In summary, the data presented here suggest that inhibition of TGF-β activation in an environment created by coculture with hepatocytes or prevalent in the liver sinusoid contributes to the induction of a particular activation state in certain macrophage populations. Consistent with this, activation of TGF-β in the early phase of liver regeneration correlates with a loss of these unique activation features on CCR2-dependently recruited macrophages, and the decay of TGF-β activation in the late phase of liver regeneration is accompanied by a recovery of this particular activation state of CD11b^hi/CD14^hi macrophages (Figure 7).

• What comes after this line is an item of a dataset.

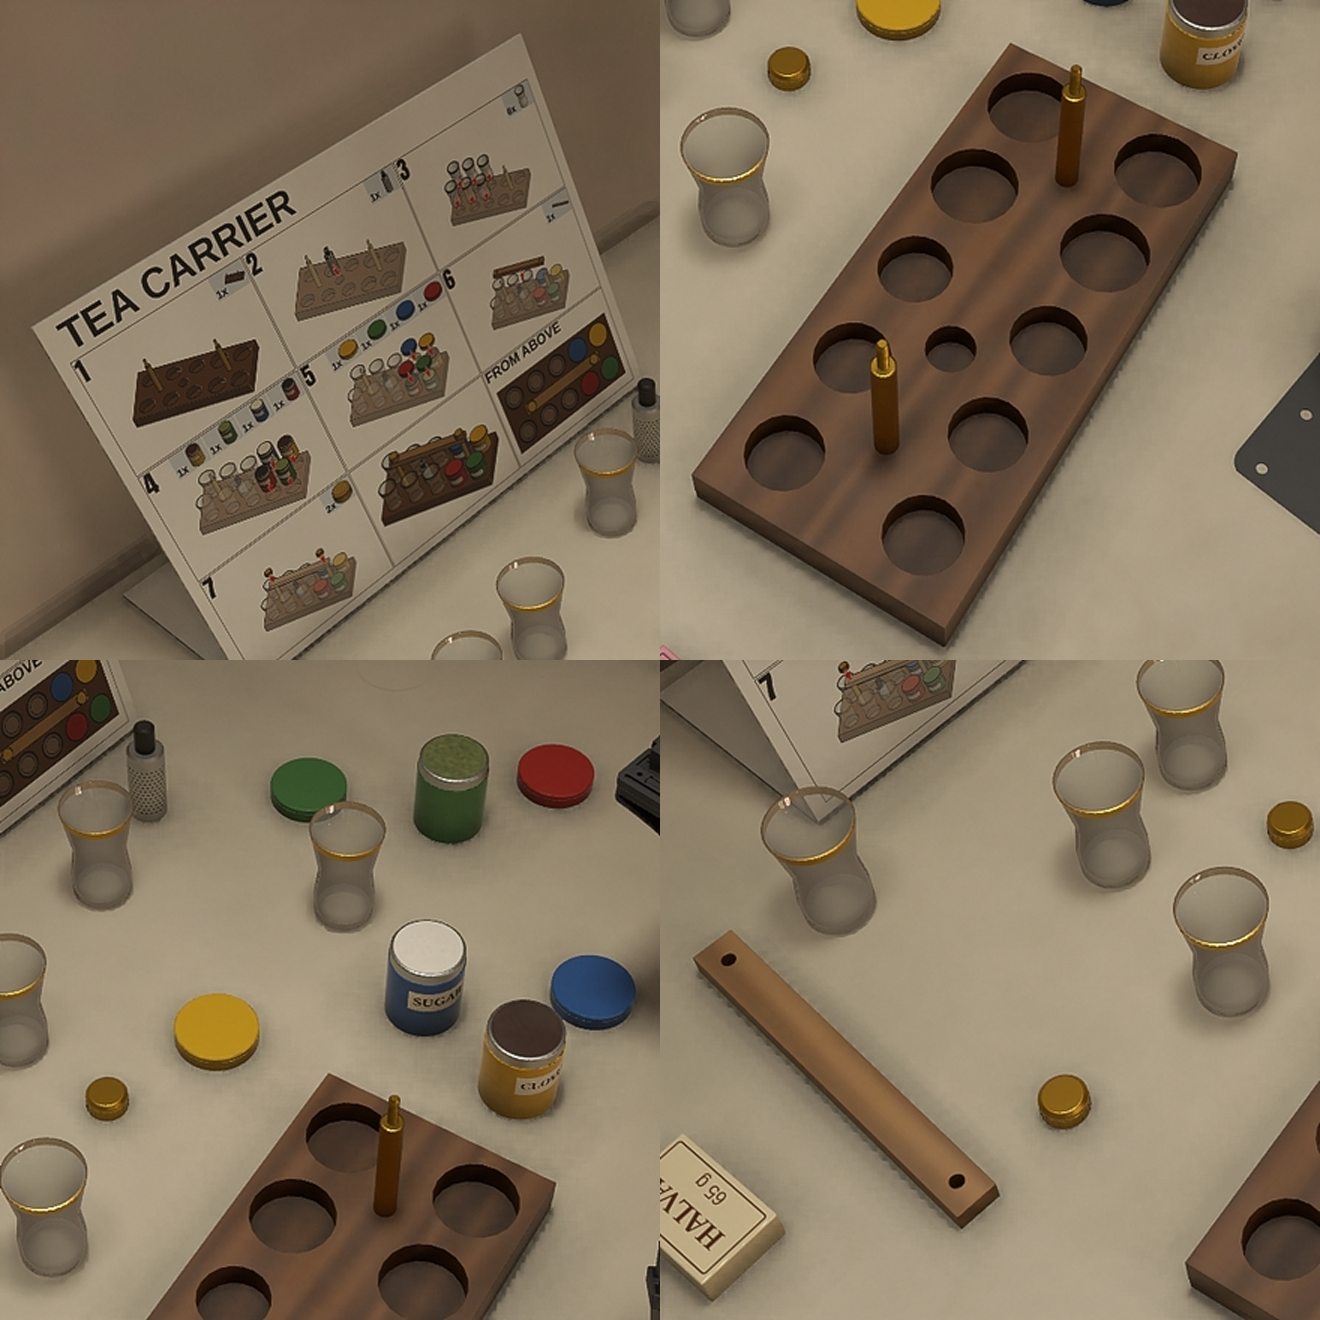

The data further suggest that the influence of TGF-β on the activation state of macrophages and, thus, on their function has an impact on the course of liver regeneration. Thereby, the reduction of signal transduction through the TGF-βRΙΙ in myeloid cells is particularly associated with a prolongation of the phase of cell division (Figure 8A) and a correspondingly faster increase in liver weight (Supplemental Figure S12D, http://links.lww.com/HC9/A410) and with an attenuation of the liver damage caused by the surgical intervention (Figure 8B). In this context,the blockade of this signal transduction particularly influences events that take place in the early phase of liver regeneration, such as the expression of Il6, the expression of which is significantly enhanced in liver tissue under both homeostatic and in the course of the first hours after PHx. This increase in expression of Il6 was mainly but not exclusively observable in the macrophage population corresponding to cluster 2 of the single-cell analysis and coincides with damage reduction and extension of the proliferation phase of hepatocytes, both of which are known to be supported by IL-6.^12,19 In this context, it is interesting that CD11b^hi/CD14^hi macrophages are distinguished from other macrophages by high expression of SIGLEC1, as work by others has demonstrated that depletion of SIGLEC1-positive cells significantly impairs liver regeneration after PHx. An effect that has also been attributed to decreased IL-6 production after the depletion of SIGLEC1-positive cells.²⁰

The observation reported here that signaling through the TGF-βRII particularly affects the early phase of liver regeneration is consistent with the observations of others in which either deletion of components of intracellular TGF signaling, such as beta2SP,²⁴ or disruption of signaling of TGF-β in hepatocytes had a beneficial effect on liver regeneration.²⁵

In summary, our data support the notion that inhibition of TGF-β signal transduction in the early phase of PHx or even before PHx may be an approach to improve liver regeneration and patient outcome after PHx. An important aspect of the effect of TGF-β is that it influences the activation state of macrophages in the liver and, through this, the inflammatory response that is involved in the orchestration of the early phase of liver regeneration. However, it is also quite conceivable that this influence of activated TGF-β on the activation state of macrophage populations of the liver, and the resulting changes in the inflammatory milieu are also relevant for the development of fibrosis and cancer in the context of chronic liver diseases, as these situations may concur with over activation of the TGF-β pathway.